A review of Pacific Northwest Ballet's "Nutcracker," running through Dec. 29 at Seattle's McCaw Hall.

There’s something comforting about an old friend who shows up every year, just the same as always, but with a new little gift in store. That friend is Pacific Northwest Ballet’s annual “Nutcracker,” gloriously designed in 1983 by Maurice Sendak and choreographed by Kent Stowell — and every year, no matter how many times you’ve already seen it (I’ve lost count, but am definitely in double digits), you’ll find something new.

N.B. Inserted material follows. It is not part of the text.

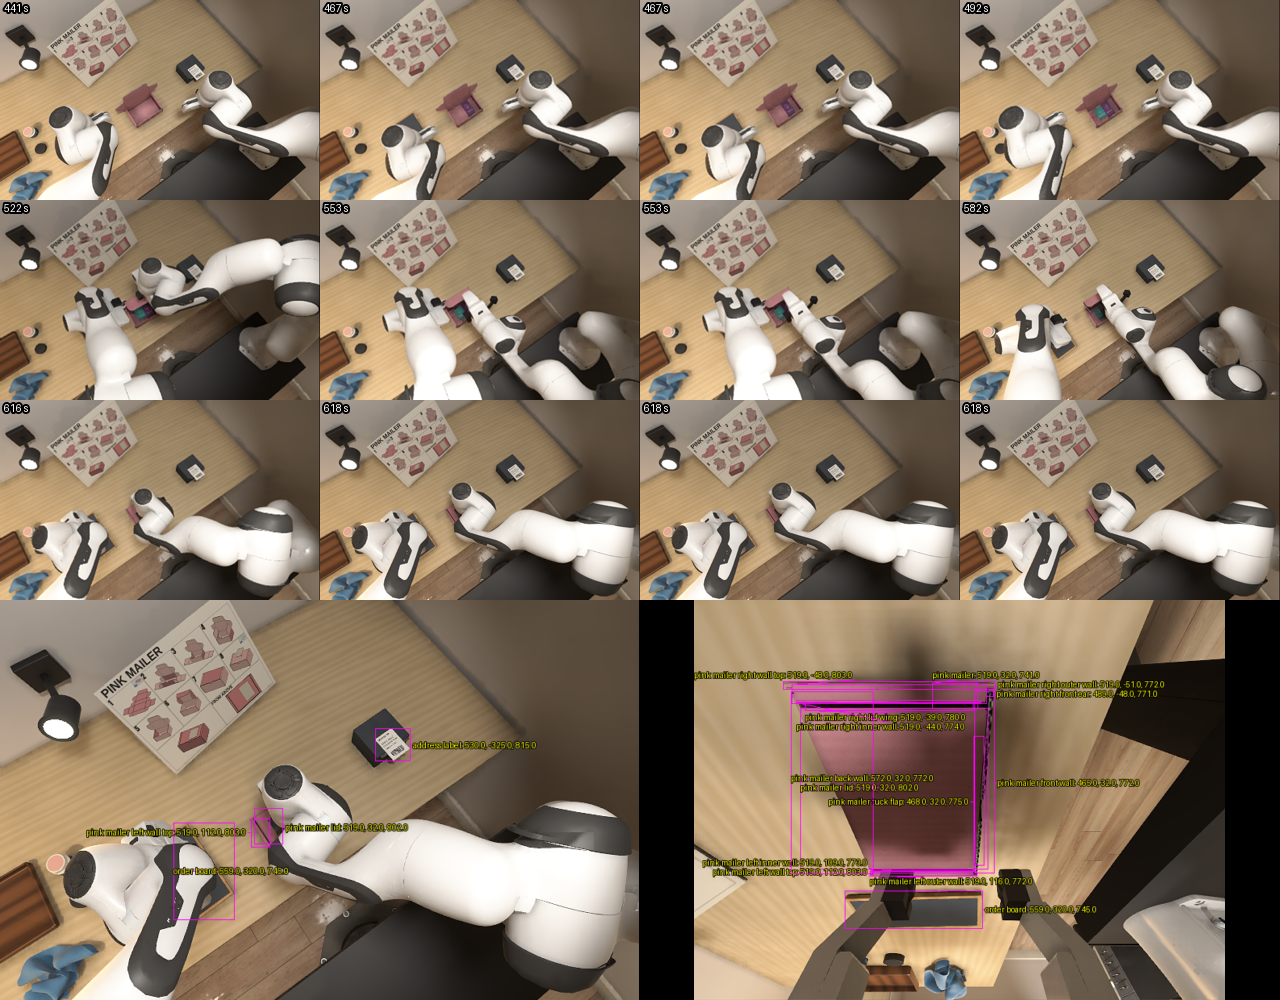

How did it escape my notice, all these years, that grown-up Clara’s costume in Act II is the same as that of the Ballerina Doll in the party scene, at which little Clara gazes so longingly? It’s beautifully logical — we are, after all, in little Clara’s dream — but easy to miss. Why did I never before see that the chandelier in the Stahlbaum drawing room has a mouse dangling from it, holding a Cupid’s arrow? And why does the snow scene, with its sparkling flakes and quietly glowing field of white, seem more beautiful every year?

You don’t go to “Nutcracker” to be dazzled with novelty, but to be charmed by the familiar — by the delicious Tchaikovsky score (played by an orchestra that, as you’ll see from an intermission peek into the pit, gets into the holiday spirit by festooning itself with colored lights), by the whimsical detail and cotton-candy colors of the costumes and sets, and by the way PNB’s dancers, young and old, make it all look easy. On opening night, Kaori Nakamura and Jonathan Porretta, smiling as if in a happy dream, made a picture-perfect Clara and her Nutcracker Prince; making something sweetly intimate of their final pas de deux in delicate moonlight. Carrie Imler led the Waltz of the Flowers as if dancing on rose petals; Leah O’Connor tremulously brooded as a soulful Peacock. All have no doubt danced these roles countless times; all made them look new.

But the real reason to attend “Nutcracker” is the kids, both onstage and off. Dozens of children from the PNB School performed their roles with precision and delight, from the calmly elegant Mimi Jurion as young Clara to the two smallest Baby Mice, happily skipping. In the lobby, little girls in velvet whirled and leapt to music in their heads — you could almost see their dresses transformed into glittering tutus. “Nutcracker” brings that kind of snowflakes-and-sugarplums magic; just try to resist it.